Learn how to use Abracadabra.money to take out a loan denominated in $MIM (Magic Internet Money) against your interest-bearing $ETH position (yvcrvSTETH) in order to continue earning interest on your $ETH position and earn interest on what you've borrowed.
Here's how to do that:
Deposit your $ETH at Yearn.fi here: https://yearn.fi/invest/0xdCD90C7f6324cfa40d7169ef80b12031770B4325
Yearn supplies your ETH or stETH to the liquidity pool on Curve. steCRV are staked in the gauge on curve.finance to earn $CRV and $LDO rewards. Rewards are swapped by Yearn for WETH and resupplied to the liquidity pool to obtain more steCRV. This is how Yearn auto-compounds your ETH for you.
Your yvcrvSTETH is then pledged as collateral here: https://abracadabra.money/pool/12. It continues to earn interest whilst it's pledged as collateral.

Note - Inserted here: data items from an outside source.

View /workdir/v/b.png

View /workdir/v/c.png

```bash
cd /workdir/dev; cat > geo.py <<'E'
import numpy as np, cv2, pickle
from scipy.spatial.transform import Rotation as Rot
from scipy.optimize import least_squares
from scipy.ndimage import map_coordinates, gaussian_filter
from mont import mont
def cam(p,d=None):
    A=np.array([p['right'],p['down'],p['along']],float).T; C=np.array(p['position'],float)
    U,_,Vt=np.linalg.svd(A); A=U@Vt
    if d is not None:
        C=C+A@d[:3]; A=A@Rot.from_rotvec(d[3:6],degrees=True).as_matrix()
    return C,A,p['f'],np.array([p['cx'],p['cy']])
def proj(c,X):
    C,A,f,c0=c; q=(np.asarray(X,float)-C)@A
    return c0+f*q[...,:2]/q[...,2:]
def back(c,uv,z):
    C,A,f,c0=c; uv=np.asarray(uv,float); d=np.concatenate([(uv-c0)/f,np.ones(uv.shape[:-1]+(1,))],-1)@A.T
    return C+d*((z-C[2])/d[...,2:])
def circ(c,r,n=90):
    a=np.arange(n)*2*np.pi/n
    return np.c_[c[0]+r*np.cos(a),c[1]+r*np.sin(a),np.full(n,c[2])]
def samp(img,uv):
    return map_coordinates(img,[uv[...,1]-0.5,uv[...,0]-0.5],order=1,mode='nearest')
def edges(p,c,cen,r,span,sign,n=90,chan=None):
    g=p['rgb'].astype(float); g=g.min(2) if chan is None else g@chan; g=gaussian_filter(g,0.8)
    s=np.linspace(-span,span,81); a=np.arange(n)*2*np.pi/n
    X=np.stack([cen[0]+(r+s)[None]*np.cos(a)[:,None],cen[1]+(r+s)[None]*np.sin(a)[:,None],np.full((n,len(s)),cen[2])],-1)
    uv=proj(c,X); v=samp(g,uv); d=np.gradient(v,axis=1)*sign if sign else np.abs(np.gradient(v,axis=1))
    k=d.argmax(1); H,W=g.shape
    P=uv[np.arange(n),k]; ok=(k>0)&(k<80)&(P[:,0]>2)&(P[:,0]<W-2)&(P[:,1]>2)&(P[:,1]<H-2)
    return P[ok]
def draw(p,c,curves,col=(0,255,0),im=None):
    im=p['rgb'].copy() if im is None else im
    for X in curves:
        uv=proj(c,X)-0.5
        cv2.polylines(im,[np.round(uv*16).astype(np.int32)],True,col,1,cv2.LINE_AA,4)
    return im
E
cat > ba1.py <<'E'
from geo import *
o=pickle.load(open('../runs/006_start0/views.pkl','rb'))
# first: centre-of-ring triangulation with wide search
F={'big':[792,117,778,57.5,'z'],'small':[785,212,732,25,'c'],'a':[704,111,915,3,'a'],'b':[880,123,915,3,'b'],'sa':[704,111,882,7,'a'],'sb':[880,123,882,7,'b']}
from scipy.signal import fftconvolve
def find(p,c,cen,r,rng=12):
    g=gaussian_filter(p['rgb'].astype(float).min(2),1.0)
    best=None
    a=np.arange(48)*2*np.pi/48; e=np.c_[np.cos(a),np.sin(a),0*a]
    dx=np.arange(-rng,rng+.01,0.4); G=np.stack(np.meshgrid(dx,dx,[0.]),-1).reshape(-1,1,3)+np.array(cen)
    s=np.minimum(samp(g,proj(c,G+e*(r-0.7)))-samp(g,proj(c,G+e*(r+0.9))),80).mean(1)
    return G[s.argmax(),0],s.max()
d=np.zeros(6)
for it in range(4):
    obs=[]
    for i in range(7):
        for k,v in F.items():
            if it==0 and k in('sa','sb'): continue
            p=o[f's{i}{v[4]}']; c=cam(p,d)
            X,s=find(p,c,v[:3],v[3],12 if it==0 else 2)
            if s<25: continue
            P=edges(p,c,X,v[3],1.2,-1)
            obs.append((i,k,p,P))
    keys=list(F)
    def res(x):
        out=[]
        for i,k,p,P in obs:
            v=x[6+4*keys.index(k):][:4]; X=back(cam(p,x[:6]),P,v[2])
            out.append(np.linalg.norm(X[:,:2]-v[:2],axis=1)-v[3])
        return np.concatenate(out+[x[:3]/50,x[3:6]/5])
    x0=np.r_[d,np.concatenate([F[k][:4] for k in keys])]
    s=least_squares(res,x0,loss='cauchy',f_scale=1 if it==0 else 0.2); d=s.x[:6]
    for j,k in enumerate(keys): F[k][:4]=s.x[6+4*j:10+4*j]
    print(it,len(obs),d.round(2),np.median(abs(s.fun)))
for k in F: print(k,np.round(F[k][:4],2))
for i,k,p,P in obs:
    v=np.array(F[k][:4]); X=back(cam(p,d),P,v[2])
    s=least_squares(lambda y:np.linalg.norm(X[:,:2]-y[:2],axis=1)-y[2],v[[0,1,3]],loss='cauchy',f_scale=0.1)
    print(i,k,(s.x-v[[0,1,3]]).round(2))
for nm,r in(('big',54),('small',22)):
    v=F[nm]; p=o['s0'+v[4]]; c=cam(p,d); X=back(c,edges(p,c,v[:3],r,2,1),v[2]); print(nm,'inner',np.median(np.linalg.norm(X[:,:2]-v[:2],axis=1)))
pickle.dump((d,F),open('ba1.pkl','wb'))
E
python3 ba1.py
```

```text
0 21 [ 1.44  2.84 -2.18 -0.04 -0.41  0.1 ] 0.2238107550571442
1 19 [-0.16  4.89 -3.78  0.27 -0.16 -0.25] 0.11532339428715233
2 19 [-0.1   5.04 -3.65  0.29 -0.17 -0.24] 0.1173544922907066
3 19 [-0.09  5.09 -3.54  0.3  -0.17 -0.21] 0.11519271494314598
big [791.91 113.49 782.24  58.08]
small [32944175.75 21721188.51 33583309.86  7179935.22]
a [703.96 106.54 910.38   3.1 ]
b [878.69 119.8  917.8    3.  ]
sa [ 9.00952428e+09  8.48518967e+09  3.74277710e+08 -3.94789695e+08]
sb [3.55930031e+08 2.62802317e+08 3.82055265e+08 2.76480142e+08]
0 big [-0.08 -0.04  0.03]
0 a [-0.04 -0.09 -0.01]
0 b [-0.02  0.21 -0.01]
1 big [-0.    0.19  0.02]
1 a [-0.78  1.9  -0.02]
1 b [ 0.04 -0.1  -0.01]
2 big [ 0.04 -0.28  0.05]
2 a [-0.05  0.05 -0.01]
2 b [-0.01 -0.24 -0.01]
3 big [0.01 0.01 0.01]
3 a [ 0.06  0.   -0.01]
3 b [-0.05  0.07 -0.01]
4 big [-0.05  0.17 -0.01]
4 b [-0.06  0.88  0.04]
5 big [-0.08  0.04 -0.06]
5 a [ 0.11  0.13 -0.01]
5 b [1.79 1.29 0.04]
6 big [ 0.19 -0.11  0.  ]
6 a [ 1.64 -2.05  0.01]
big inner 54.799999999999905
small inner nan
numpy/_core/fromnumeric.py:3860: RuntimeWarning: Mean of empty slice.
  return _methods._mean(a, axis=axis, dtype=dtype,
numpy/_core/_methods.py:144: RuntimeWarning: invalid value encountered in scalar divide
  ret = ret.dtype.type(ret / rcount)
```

This is known as a "Lombardi Loan": https://www.lombardodier.com/home/private-clients/lombard-loans.html
(You can also loop this yvcrvSTETH you've deposited by following these instructions: https://docs.abracadabra.money/intro/leveraged-positions.)
Against your yvcrvSTETH, you're able to take out a $MIM loan. That's one way to get liquidity without selling your $ETH and triggering a taxable event.